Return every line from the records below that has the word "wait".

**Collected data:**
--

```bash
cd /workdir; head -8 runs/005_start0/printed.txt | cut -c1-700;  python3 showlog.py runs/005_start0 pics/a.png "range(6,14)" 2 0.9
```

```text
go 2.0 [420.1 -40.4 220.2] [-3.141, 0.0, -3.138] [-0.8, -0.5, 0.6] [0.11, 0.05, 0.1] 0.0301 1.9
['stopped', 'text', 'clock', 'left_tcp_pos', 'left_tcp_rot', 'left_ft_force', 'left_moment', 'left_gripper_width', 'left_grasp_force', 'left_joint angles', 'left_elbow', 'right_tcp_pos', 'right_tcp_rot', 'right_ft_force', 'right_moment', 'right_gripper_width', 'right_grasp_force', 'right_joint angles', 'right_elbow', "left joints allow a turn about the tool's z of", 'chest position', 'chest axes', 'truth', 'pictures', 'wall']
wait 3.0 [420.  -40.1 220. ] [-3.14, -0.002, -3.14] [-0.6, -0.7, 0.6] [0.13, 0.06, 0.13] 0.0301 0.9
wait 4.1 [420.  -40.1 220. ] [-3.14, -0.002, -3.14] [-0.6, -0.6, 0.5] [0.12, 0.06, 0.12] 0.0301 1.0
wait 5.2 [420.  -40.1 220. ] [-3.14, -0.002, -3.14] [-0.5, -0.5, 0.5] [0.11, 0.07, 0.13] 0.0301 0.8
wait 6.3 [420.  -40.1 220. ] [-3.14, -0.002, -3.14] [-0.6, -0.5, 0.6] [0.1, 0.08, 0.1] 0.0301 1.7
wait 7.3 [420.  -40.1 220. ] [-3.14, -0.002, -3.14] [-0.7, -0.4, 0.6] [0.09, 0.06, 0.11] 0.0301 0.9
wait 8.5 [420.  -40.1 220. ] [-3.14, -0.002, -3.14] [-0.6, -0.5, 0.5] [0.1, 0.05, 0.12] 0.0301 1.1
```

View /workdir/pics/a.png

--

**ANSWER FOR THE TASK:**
wait 3.0 [420.  -40.1 220. ] [-3.14, -0.002, -3.14] [-0.6, -0.7, 0.6] [0.13, 0.06, 0.13] 0.0301 0.9
wait 4.1 [420.  -40.1 220. ] [-3.14, -0.002, -3.14] [-0.6, -0.6, 0.5] [0.12, 0.06, 0.12] 0.0301 1.0
wait 5.2 [420.  -40.1 220. ] [-3.14, -0.002, -3.14] [-0.5, -0.5, 0.5] [0.11, 0.07, 0.13] 0.0301 0.8
wait 6.3 [420.  -40.1 220. ] [-3.14, -0.002, -3.14] [-0.6, -0.5, 0.6] [0.1, 0.08, 0.1] 0.0301 1.7
wait 7.3 [420.  -40.1 220. ] [-3.14, -0.002, -3.14] [-0.7, -0.4, 0.6] [0.09, 0.06, 0.11] 0.0301 0.9
wait 8.5 [420.  -40.1 220. ] [-3.14, -0.002, -3.14] [-0.6, -0.5, 0.5] [0.1, 0.05, 0.12] 0.0301 1.1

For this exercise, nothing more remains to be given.